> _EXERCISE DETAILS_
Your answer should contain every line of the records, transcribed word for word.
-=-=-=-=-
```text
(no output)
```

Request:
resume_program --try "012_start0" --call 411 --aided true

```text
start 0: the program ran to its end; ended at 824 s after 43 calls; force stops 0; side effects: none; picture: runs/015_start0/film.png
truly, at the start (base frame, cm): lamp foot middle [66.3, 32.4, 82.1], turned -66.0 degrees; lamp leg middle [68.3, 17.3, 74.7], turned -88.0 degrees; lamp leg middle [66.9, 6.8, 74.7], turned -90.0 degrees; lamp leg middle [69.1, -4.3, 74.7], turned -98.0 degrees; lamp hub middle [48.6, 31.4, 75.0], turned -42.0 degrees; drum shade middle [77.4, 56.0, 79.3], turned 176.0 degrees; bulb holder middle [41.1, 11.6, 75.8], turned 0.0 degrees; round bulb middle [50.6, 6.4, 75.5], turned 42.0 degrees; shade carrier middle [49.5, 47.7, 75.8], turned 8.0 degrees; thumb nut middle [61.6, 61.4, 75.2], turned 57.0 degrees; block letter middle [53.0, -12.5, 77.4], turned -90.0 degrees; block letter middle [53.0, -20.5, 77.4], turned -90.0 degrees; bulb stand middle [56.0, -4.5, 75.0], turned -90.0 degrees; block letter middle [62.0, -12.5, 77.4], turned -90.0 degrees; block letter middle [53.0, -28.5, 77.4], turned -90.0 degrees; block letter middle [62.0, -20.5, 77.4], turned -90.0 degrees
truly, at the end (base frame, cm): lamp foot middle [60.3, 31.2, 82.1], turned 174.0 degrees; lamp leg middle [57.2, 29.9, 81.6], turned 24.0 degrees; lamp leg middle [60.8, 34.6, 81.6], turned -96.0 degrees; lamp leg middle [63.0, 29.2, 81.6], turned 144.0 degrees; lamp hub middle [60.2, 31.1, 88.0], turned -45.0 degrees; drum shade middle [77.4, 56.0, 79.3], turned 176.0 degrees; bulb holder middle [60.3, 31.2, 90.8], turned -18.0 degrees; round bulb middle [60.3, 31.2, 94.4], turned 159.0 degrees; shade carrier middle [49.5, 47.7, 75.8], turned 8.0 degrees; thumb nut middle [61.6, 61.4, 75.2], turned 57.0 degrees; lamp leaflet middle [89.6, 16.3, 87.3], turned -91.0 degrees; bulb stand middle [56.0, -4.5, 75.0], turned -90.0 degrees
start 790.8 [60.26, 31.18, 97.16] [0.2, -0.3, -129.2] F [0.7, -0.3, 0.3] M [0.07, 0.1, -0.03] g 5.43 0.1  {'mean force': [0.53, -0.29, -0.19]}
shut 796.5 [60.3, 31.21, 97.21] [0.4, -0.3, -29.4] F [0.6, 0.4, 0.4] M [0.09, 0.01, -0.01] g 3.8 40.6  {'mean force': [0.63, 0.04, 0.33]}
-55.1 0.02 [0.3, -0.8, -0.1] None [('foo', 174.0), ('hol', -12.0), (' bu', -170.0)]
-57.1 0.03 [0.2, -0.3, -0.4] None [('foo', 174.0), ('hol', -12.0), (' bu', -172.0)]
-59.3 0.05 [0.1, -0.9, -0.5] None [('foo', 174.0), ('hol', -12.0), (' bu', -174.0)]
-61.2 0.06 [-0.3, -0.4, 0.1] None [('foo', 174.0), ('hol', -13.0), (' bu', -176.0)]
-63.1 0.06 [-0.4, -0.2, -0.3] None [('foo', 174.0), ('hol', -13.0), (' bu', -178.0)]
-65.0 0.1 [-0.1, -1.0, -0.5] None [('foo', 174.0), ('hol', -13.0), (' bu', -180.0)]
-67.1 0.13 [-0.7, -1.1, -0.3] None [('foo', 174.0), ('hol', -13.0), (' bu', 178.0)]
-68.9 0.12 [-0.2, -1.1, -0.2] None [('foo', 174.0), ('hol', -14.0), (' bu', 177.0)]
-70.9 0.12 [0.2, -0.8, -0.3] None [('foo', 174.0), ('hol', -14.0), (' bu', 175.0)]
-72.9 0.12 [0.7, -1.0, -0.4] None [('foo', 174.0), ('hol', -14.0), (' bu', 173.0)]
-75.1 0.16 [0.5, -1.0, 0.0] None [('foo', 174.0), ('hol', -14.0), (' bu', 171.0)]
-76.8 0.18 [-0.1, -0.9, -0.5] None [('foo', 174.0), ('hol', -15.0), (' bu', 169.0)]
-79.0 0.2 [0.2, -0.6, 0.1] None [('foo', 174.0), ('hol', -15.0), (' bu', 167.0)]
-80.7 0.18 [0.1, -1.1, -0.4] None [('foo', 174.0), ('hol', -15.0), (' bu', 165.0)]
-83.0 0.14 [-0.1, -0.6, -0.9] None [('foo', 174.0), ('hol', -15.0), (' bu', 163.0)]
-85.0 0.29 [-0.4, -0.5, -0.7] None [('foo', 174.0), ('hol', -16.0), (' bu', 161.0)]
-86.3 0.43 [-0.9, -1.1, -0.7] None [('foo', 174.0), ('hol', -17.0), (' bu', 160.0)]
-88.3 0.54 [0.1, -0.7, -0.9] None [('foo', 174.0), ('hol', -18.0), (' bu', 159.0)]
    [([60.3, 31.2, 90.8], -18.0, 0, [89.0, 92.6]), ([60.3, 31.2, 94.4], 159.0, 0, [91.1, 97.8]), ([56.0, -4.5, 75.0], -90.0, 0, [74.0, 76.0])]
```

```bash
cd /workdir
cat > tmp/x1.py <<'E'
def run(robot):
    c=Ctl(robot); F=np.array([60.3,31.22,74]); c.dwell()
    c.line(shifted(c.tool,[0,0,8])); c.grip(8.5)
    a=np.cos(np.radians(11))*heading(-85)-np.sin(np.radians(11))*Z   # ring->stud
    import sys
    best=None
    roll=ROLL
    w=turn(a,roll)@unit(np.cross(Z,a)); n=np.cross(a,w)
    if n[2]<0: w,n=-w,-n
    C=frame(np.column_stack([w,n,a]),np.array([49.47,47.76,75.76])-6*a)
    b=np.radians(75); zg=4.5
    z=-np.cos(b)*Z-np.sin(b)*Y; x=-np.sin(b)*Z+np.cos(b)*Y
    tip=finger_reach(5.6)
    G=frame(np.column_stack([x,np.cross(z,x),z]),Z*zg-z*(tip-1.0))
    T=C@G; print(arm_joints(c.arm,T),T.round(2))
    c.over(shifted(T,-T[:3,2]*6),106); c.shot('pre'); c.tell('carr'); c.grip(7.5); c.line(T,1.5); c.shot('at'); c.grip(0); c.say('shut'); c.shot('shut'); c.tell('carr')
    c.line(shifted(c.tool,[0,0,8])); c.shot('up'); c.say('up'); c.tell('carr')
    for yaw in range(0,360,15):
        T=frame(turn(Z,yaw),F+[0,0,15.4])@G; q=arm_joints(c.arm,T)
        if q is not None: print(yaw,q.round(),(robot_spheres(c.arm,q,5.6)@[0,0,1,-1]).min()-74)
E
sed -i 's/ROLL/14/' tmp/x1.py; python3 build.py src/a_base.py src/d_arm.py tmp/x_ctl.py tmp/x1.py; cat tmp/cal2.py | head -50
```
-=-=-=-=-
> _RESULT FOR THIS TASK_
```text
(no output)
```

Request:
resume_program --try "012_start0" --call 411 --aided true

```text
start 0: the program ran to its end; ended at 824 s after 43 calls; force stops 0; side effects: none; picture: runs/015_start0/film.png
truly, at the start (base frame, cm): lamp foot middle [66.3, 32.4, 82.1], turned -66.0 degrees; lamp leg middle [68.3, 17.3, 74.7], turned -88.0 degrees; lamp leg middle [66.9, 6.8, 74.7], turned -90.0 degrees; lamp leg middle [69.1, -4.3, 74.7], turned -98.0 degrees; lamp hub middle [48.6, 31.4, 75.0], turned -42.0 degrees; drum shade middle [77.4, 56.0, 79.3], turned 176.0 degrees; bulb holder middle [41.1, 11.6, 75.8], turned 0.0 degrees; round bulb middle [50.6, 6.4, 75.5], turned 42.0 degrees; shade carrier middle [49.5, 47.7, 75.8], turned 8.0 degrees; thumb nut middle [61.6, 61.4, 75.2], turned 57.0 degrees; block letter middle [53.0, -12.5, 77.4], turned -90.0 degrees; block letter middle [53.0, -20.5, 77.4], turned -90.0 degrees; bulb stand middle [56.0, -4.5, 75.0], turned -90.0 degrees; block letter middle [62.0, -12.5, 77.4], turned -90.0 degrees; block letter middle [53.0, -28.5, 77.4], turned -90.0 degrees; block letter middle [62.0, -20.5, 77.4], turned -90.0 degrees
truly, at the end (base frame, cm): lamp foot middle [60.3, 31.2, 82.1], turned 174.0 degrees; lamp leg middle [57.2, 29.9, 81.6], turned 24.0 degrees; lamp leg middle [60.8, 34.6, 81.6], turned -96.0 degrees; lamp leg middle [63.0, 29.2, 81.6], turned 144.0 degrees; lamp hub middle [60.2, 31.1, 88.0], turned -45.0 degrees; drum shade middle [77.4, 56.0, 79.3], turned 176.0 degrees; bulb holder middle [60.3, 31.2, 90.8], turned -18.0 degrees; round bulb middle [60.3, 31.2, 94.4], turned 159.0 degrees; shade carrier middle [49.5, 47.7, 75.8], turned 8.0 degrees; thumb nut middle [61.6, 61.4, 75.2], turned 57.0 degrees; lamp leaflet middle [89.6, 16.3, 87.3], turned -91.0 degrees; bulb stand middle [56.0, -4.5, 75.0], turned -90.0 degrees
start 790.8 [60.26, 31.18, 97.16] [0.2, -0.3, -129.2] F [0.7, -0.3, 0.3] M [0.07, 0.1, -0.03] g 5.43 0.1  {'mean force': [0.53, -0.29, -0.19]}
shut 796.5 [60.3, 31.21, 97.21] [0.4, -0.3, -29.4] F [0.6, 0.4, 0.4] M [0.09, 0.01, -0.01] g 3.8 40.6  {'mean force': [0.63, 0.04, 0.33]}
-55.1 0.02 [0.3, -0.8, -0.1] None [('foo', 174.0), ('hol', -12.0), (' bu', -170.0)]
-57.1 0.03 [0.2, -0.3, -0.4] None [('foo', 174.0), ('hol', -12.0), (' bu', -172.0)]
-59.3 0.05 [0.1, -0.9, -0.5] None [('foo', 174.0), ('hol', -12.0), (' bu', -174.0)]
-61.2 0.06 [-0.3, -0.4, 0.1] None [('foo', 174.0), ('hol', -13.0), (' bu', -176.0)]
-63.1 0.06 [-0.4, -0.2, -0.3] None [('foo', 174.0), ('hol', -13.0), (' bu', -178.0)]
-65.0 0.1 [-0.1, -1.0, -0.5] None [('foo', 174.0), ('hol', -13.0), (' bu', -180.0)]
-67.1 0.13 [-0.7, -1.1, -0.3] None [('foo', 174.0), ('hol', -13.0), (' bu', 178.0)]
-68.9 0.12 [-0.2, -1.1, -0.2] None [('foo', 174.0), ('hol', -14.0), (' bu', 177.0)]
-70.9 0.12 [0.2, -0.8, -0.3] None [('foo', 174.0), ('hol', -14.0), (' bu', 175.0)]
-72.9 0.12 [0.7, -1.0, -0.4] None [('foo', 174.0), ('hol', -14.0), (' bu', 173.0)]
-75.1 0.16 [0.5, -1.0, 0.0] None [('foo', 174.0), ('hol', -14.0), (' bu', 171.0)]
-76.8 0.18 [-0.1, -0.9, -0.5] None [('foo', 174.0), ('hol', -15.0), (' bu', 169.0)]
-79.0 0.2 [0.2, -0.6, 0.1] None [('foo', 174.0), ('hol', -15.0), (' bu', 167.0)]
-80.7 0.18 [0.1, -1.1, -0.4] None [('foo', 174.0), ('hol', -15.0), (' bu', 165.0)]
-83.0 0.14 [-0.1, -0.6, -0.9] None [('foo', 174.0), ('hol', -15.0), (' bu', 163.0)]
-85.0 0.29 [-0.4, -0.5, -0.7] None [('foo', 174.0), ('hol', -16.0), (' bu', 161.0)]
-86.3 0.43 [-0.9, -1.1, -0.7] None [('foo', 174.0), ('hol', -17.0), (' bu', 160.0)]
-88.3 0.54 [0.1, -0.7, -0.9] None [('foo', 174.0), ('hol', -18.0), (' bu', 159.0)]
    [([60.3, 31.2, 90.8], -18.0, 0, [89.0, 92.6]), ([60.3, 31.2, 94.4], 159.0, 0, [91.1, 97.8]), ([56.0, -4.5, 75.0], -90.0, 0, [74.0, 76.0])]
```

```bash
cd /workdir
cat > tmp/x1.py <<'E'
def run(robot):
    c=Ctl(robot); F=np.array([60.3,31.22,74]); c.dwell()
    c.line(shifted(c.tool,[0,0,8])); c.grip(8.5)
    a=np.cos(np.radians(11))*heading(-85)-np.sin(np.radians(11))*Z   # ring->stud
    import sys
    best=None
    roll=ROLL
    w=turn(a,roll)@unit(np.cross(Z,a)); n=np.cross(a,w)
    if n[2]<0: w,n=-w,-n
    C=frame(np.column_stack([w,n,a]),np.array([49.47,47.76,75.76])-6*a)
    b=np.radians(75); zg=4.5
    z=-np.cos(b)*Z-np.sin(b)*Y; x=-np.sin(b)*Z+np.cos(b)*Y
    tip=finger_reach(5.6)
    G=frame(np.column_stack([x,np.cross(z,x),z]),Z*zg-z*(tip-1.0))
    T=C@G; print(arm_joints(c.arm,T),T.round(2))
    c.over(shifted(T,-T[:3,2]*6),106); c.shot('pre'); c.tell('carr'); c.grip(7.5); c.line(T,1.5); c.shot('at'); c.grip(0); c.say('shut'); c.shot('shut'); c.tell('carr')
    c.line(shifted(c.tool,[0,0,8])); c.shot('up'); c.say('up'); c.tell('carr')
    for yaw in range(0,360,15):
        T=frame(turn(Z,yaw),F+[0,0,15.4])@G; q=arm_joints(c.arm,T)
        if q is not None: print(yaw,q.round(),(robot_spheres(c.arm,q,5.6)@[0,0,1,-1]).min()-74)
E
sed -i 's/ROLL/14/' tmp/x1.py; python3 build.py src/a_base.py src/d_arm.py tmp/x_ctl.py tmp/x1.py; cat tmp/cal2.py | head -50
```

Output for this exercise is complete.